Book Review: Ishiguro’s Remains of the Day
I've been searching for the words to describe Ishiguro's book. There's something about it - purity? Perfection?
It's somewhat like looking at a painting or being enamored by sincere poetry, it leaves something in you, that stays for days on end and carefully unfolds to maturity.
Ishiguro tells the story of an English Butler who voyages through memory lane, holding up his life to the critique that hindsight offers. This is a story of a man dedicated to duty, loyal to a fault - if there's anything such as this. Duty came first for him, and before its altar all else is put to rest - affection, love, personal life, opinion, common sense. This is, in a few words, what dignity entailed according to Mr Stevens, the Butler. Hear him speak: "The great butlers are great by virtue of their ability to inhabit their professional role and inhabit it to the utmost; they will not be shaken out by external events, however surprising, alarming, or vexing. They wear their professionalism as a decent gentleman will wear his suit: he will not let ruffians or circumstances tear it for him in the public gaze; he will discard it when, and only when, he wills to do so, and this will invariably be when he is entirely alone."
During the course of the novel, you become friends with Mr Stevens, you get to know him. And so you shed silent tears for him as you see his loneliness, solitariness and near despondency. You pity him as he stands naked before what would have been; a life that would have been–and I say this cautiously–happy. You cannot but see, at the end of the book and near the end of Mr. Steven's life, that what you have read is a summary of a life lived with dignity and the utmost professionalism but all the same, a 'wasted life'. He realizes this and he himself says:
"I trusted I was doing something worthwhile.

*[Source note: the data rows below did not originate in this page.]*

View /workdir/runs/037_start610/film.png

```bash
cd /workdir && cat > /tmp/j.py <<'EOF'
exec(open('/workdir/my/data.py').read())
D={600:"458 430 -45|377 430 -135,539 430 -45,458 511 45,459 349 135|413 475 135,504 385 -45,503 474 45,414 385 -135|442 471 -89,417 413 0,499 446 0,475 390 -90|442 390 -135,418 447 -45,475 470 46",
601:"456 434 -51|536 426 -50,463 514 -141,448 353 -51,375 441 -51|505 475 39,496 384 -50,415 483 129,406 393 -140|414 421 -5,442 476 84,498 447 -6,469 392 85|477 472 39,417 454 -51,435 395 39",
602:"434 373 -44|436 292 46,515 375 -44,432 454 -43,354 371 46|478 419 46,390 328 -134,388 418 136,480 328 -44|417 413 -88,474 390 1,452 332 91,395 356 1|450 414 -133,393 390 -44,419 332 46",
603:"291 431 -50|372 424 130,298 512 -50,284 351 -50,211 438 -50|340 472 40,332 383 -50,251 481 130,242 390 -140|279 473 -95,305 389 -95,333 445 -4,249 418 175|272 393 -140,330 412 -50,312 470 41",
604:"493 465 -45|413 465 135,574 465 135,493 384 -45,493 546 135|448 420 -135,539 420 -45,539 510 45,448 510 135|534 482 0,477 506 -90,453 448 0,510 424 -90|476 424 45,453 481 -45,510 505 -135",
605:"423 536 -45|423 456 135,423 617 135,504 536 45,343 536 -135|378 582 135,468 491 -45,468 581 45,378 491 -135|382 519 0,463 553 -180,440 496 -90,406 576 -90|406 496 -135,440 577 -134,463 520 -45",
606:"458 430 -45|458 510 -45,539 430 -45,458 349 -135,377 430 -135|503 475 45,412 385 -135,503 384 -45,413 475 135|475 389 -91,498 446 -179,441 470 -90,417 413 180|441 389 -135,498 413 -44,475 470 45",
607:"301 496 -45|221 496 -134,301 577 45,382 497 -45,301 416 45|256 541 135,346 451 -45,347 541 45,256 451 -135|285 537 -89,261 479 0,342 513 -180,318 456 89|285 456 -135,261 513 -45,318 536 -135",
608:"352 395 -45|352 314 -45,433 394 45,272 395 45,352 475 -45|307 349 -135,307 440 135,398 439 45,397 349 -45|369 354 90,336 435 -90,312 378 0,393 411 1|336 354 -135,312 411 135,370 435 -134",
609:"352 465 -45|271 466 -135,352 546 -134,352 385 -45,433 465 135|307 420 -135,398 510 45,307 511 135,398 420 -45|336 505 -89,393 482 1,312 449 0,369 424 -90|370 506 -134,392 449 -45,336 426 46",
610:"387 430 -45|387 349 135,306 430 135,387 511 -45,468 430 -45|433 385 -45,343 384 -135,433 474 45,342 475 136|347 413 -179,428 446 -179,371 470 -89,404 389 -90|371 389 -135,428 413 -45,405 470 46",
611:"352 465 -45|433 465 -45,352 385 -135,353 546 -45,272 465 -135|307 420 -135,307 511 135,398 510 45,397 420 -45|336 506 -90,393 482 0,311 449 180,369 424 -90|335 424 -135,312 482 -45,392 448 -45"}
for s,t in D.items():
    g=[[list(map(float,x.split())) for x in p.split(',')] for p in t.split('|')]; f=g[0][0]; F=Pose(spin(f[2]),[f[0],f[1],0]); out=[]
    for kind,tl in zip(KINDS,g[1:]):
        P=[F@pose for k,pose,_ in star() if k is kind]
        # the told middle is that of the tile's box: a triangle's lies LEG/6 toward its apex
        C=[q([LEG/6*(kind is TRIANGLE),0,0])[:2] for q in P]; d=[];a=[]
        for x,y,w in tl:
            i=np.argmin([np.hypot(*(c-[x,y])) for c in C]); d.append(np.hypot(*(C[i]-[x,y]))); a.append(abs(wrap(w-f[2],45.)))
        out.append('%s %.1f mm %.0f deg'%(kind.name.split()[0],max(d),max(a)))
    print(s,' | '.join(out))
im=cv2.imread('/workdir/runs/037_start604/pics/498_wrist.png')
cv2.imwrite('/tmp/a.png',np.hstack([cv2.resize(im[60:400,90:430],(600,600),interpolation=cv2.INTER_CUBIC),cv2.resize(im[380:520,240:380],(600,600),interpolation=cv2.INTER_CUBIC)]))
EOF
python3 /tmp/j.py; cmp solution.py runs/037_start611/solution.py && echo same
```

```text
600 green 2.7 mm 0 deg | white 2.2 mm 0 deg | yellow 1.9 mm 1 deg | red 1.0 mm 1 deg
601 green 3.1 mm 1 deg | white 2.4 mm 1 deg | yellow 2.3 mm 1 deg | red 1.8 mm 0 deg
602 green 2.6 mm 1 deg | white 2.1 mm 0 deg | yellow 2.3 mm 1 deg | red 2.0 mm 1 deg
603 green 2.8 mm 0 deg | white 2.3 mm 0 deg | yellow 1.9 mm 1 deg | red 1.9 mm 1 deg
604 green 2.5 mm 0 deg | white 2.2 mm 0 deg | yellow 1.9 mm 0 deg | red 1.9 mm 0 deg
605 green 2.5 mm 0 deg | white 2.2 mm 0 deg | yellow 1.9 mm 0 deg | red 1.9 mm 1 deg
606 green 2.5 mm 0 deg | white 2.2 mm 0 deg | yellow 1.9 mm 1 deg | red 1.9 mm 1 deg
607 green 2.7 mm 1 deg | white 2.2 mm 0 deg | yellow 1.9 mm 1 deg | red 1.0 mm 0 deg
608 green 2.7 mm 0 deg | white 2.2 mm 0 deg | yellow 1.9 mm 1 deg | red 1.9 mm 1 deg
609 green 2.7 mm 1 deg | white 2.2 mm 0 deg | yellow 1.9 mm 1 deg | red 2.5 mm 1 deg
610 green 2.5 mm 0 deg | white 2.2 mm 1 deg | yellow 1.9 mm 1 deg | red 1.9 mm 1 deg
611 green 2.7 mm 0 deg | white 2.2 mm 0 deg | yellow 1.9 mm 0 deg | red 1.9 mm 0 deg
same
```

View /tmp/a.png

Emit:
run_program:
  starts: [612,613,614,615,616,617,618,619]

I can’t even say I made my own mistakes. Really – one has to ask oneself – what dignity is there in that?"
But for Steven, and indeed for us all, "What can we ever gain in forever looking back and blaming ourselves if our lives have not turned out quite as we might have wished?"
"What is the point in worrying oneself too much about what one could or could not have done to control the course one's life took? Surely it is enough that the likes of you and I at least try to make our small contribution count for something true and worthy. And if some of us are prepared to sacrifice much in life in order to pursue such aspirations, surely that is in itself, whatever the outcome, cause for pride and contentment."
We should adopt a more positive outlook and try to make the best of what remains of our day.
"The Remains of the Day" is many things, not a single thing. Ishiguro's handle on the structure of words, and his prosaic mastery is definitely a feat one must aspire to. "I would say that it is the very lack of obvious drama or spectacle that sets its beauty apart." This book, in my opinion, is not for everyone, it’s for the tender and the thoughtful unafraid of being broken at the end of a page.